The Hechinger Report

SEWARD — It’s always difficult for Selma Casagranda’s friends to come to her birthday parties.

The recent Seward High School graduate was born in September, prime flooding season in her hometown of Seward, Alaska, on the Kenai Peninsula, which juts into the Gulf of Alaska south of Anchorage. Home to around 3,000 people, Seward sits between Resurrection Bay and the Kenai Mountains. A massive 700-square-mile glacial icefield flows out of the mountains, melting off into braided rivers and tributaries before reaching the bay’s shores. An average annual precipitation of 70 inches ensures streams flow swiftly across the landscape, sometimes flooding the only road in and out of town.

“In the fall, everybody knows, they’re ready for a flood,” Casagranda said. “It’s kind of just something we’ve gotten used to almost.”

It’s not just birthday parties the heavy rains disrupt, but also the community’s schools. Casagranda said in one classroom at Seward High School there’s a “huge leak in the ceiling panel.” And in one hallway, students walk around “a big bucket full of water all the time.”

“There’s just a lot of stuff that goes unfixed, and if something were to happen, I don’t know what we would do,” she said.

Kevin Lyon, the Kenai Peninsula Borough School District director of planning and operations, said the leak was “a warranty issue that the roofing contractor is working with maintenance on resolving.”

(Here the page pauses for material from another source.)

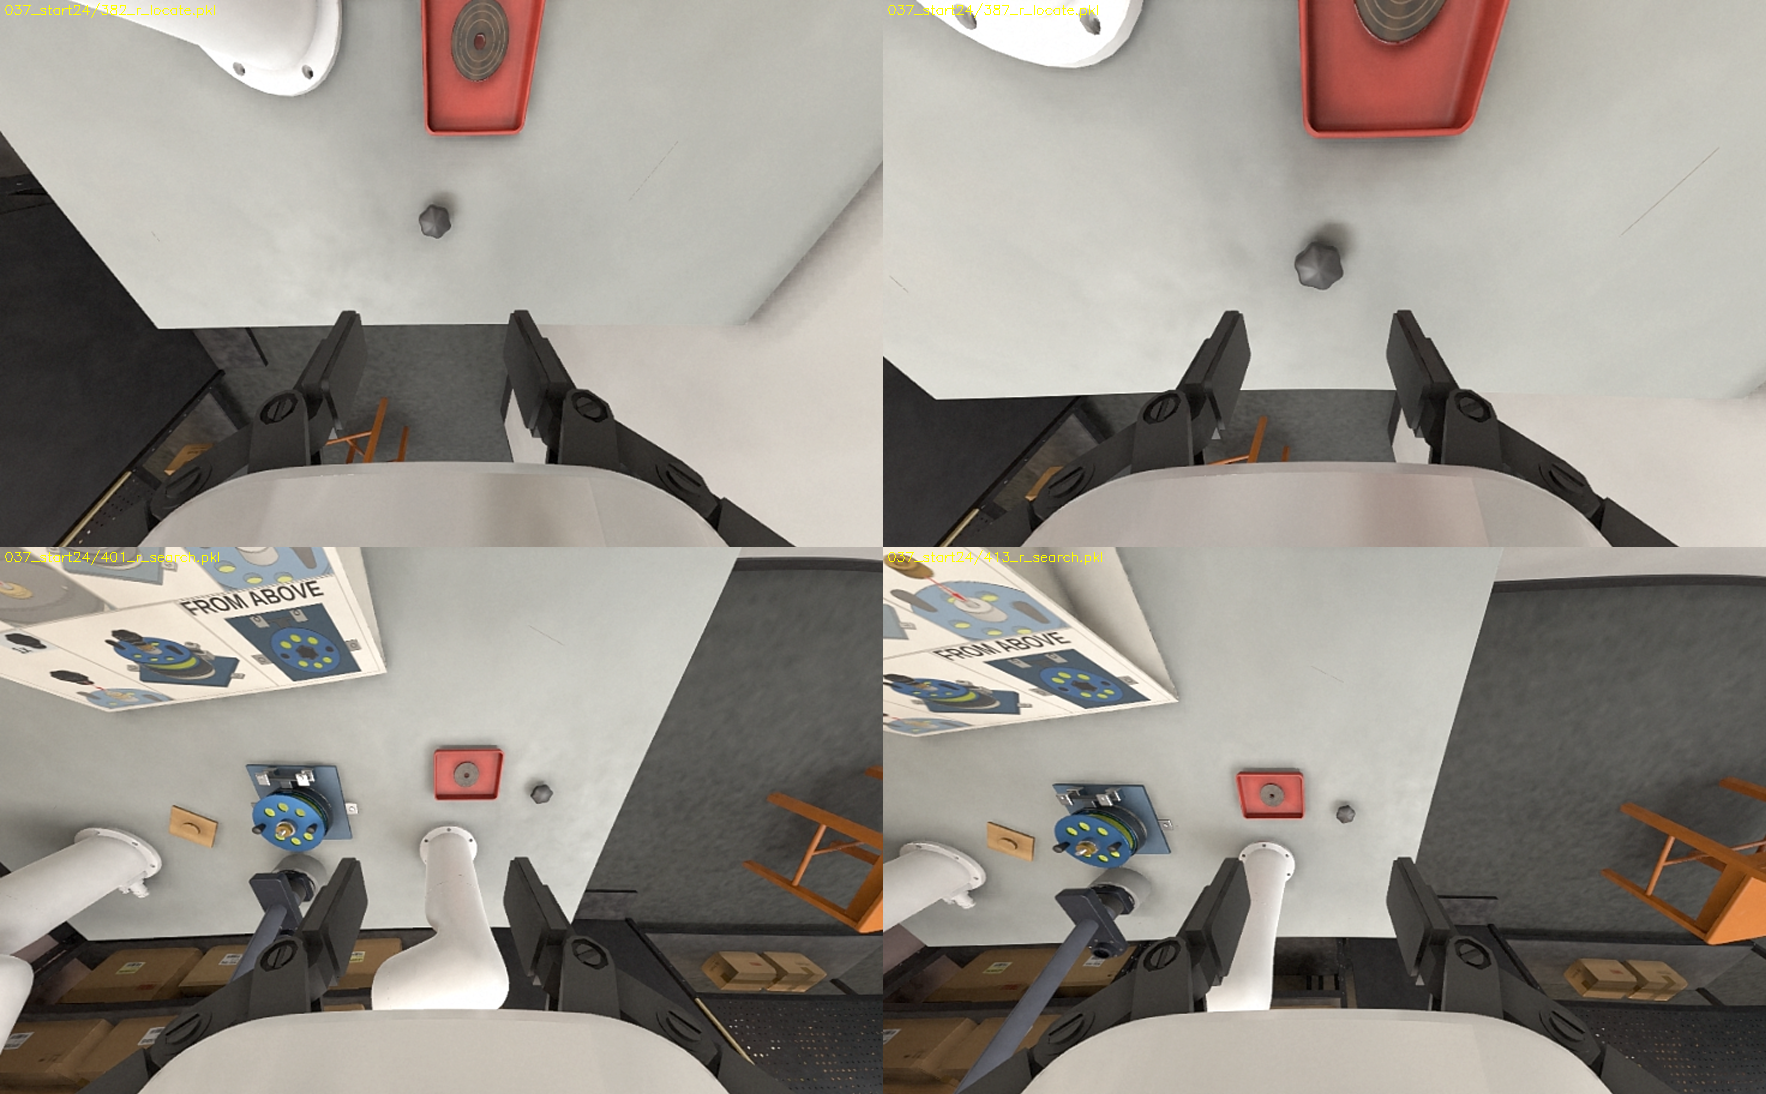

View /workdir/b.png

The problems extend to other schools on the Kenai Peninsula. In December 2020, the high school gym in Homer, about 170 miles southwest of Seward, was closed for weeks, “because it was raining in the building,” Lyon said. In Kachemak Selo, a remote coastal village 30 miles from Homer, students can be found wearing winter coats inside due to chilly drafts that seep through the cracked walls of the building housing the middle and high schools. And when Lyon helped knock down the former Seward Middle School in 2005, he said the wooden beams were so rotted he could push a pencil through them.

“These are things that cause a facilities manager to stay awake at night,” Lyon said.

Related: Coronavirus offers a test of how schools could prepare for climate change

He’s likely not the only person in charge of public school facilities who is having trouble sleeping. More than half the country’s public school districts need to update or replace multiple building systems or features, according to a 2020 estimate by the U.S. Government Accountability Office. The G.A.O. estimates that about 36,000 schools nationwide need to update or replace their HVAC systems.

School facilities in low-income communities are in poorer condition than those in more affluent districts and cost more to keep up, further exacerbating inequities, researchers have found. In 2014, the U.S. Department of Education estimated the total cost of needed repairs at $197 billion, or around $220 billion in 2021 dollars.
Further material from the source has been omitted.